淞滬會戰前,日本人增加了多少兵力,秦川記得很清楚,只不過這需要一個合適的理由他才可以說出。
秦川思索著說,“老齊,這件事也好辦,今天想辦法看看匯山碼頭的日本船隻,如果有昨天沒出現過的,就是晚上悄悄進來的船隻,再根據船隻種類和噸位,大致就能判斷出日本人增加了多少兵力。”
“另外......”
秦川接著說道,“為了防止因為情況緊急,日本人的船卸完人貨連夜趕回日本,再請處裡同吳淞口炮台或者淞滬警備司令部聯系,核對昨晚進出吳淞口的日本船隻。”
王家黎讚賞地說,“承稷,我真服了你了,你乾咱們特工這一行才多久,可你現在簡直就是一個老情報人員,uukanshu 你說的這些,同老齊說的完全相同。”
齊蘭峰也滿意地點頭說,“老王說的對,承稷,你現在在情報工作上的能力,必須多老特工都不遑多讓。”
齊蘭峰收起笑容,歎口氣說,“還有,除了你剛剛說的這些,我還安排了人,要他們想辦法盡力摸清日本海軍陸戰隊駐地現有兵力,不過估計要完成這個任務會很困難。”
秦川笑了笑說,“老齊,我還沒說完呢,還要安排人去摸清以往日本海軍陸戰隊每日采購蔬菜和肉食的數量,還有現在采購的數量......”
沒等秦川說完,齊蘭峰猛然“砰”的重重一拍桌子,興奮地說,“對,我怎麽沒想到這件事呢。”
齊蘭峰一邊說著,一邊站起身幾步竄出屋子。
王家黎愣愣地看著齊蘭峰竄出屋門的背影,又轉頭看了秦川一會,才恍然大悟地說,“承稷,你是說通過對比日本人每天消耗的蔬菜和肉食數量,從而判斷出他們是否增兵,以及增加了多少,對嗎?”
秦川端起酒杯對王家黎示意一下說,“完全正確。
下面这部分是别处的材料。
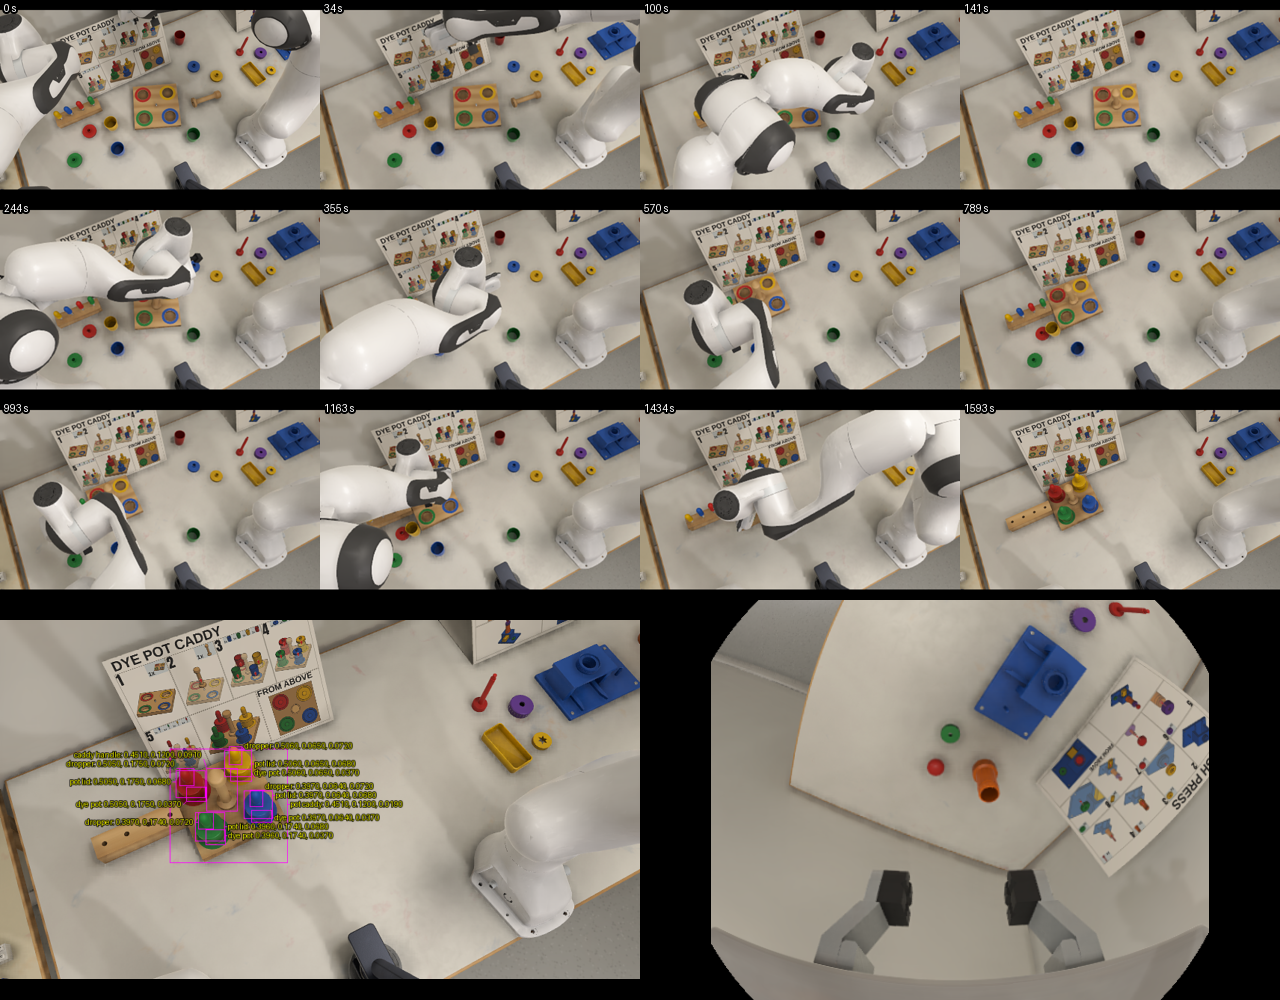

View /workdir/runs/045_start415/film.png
”
齊蘭峰一掃臉上頹色,腳步輕快地走進來,又取來兩瓶啤酒,給秦川添滿,然後倒上兩杯啤酒,遞給王家黎一杯,滿臉是笑地端起酒杯。
“承稷,你這一招曲向迂回來的漂亮!來哥哥敬你一杯!”
知道齊蘭峰發自真心興奮高興,秦川也不矯情端起酒杯同齊蘭峰和王家黎碰了一杯。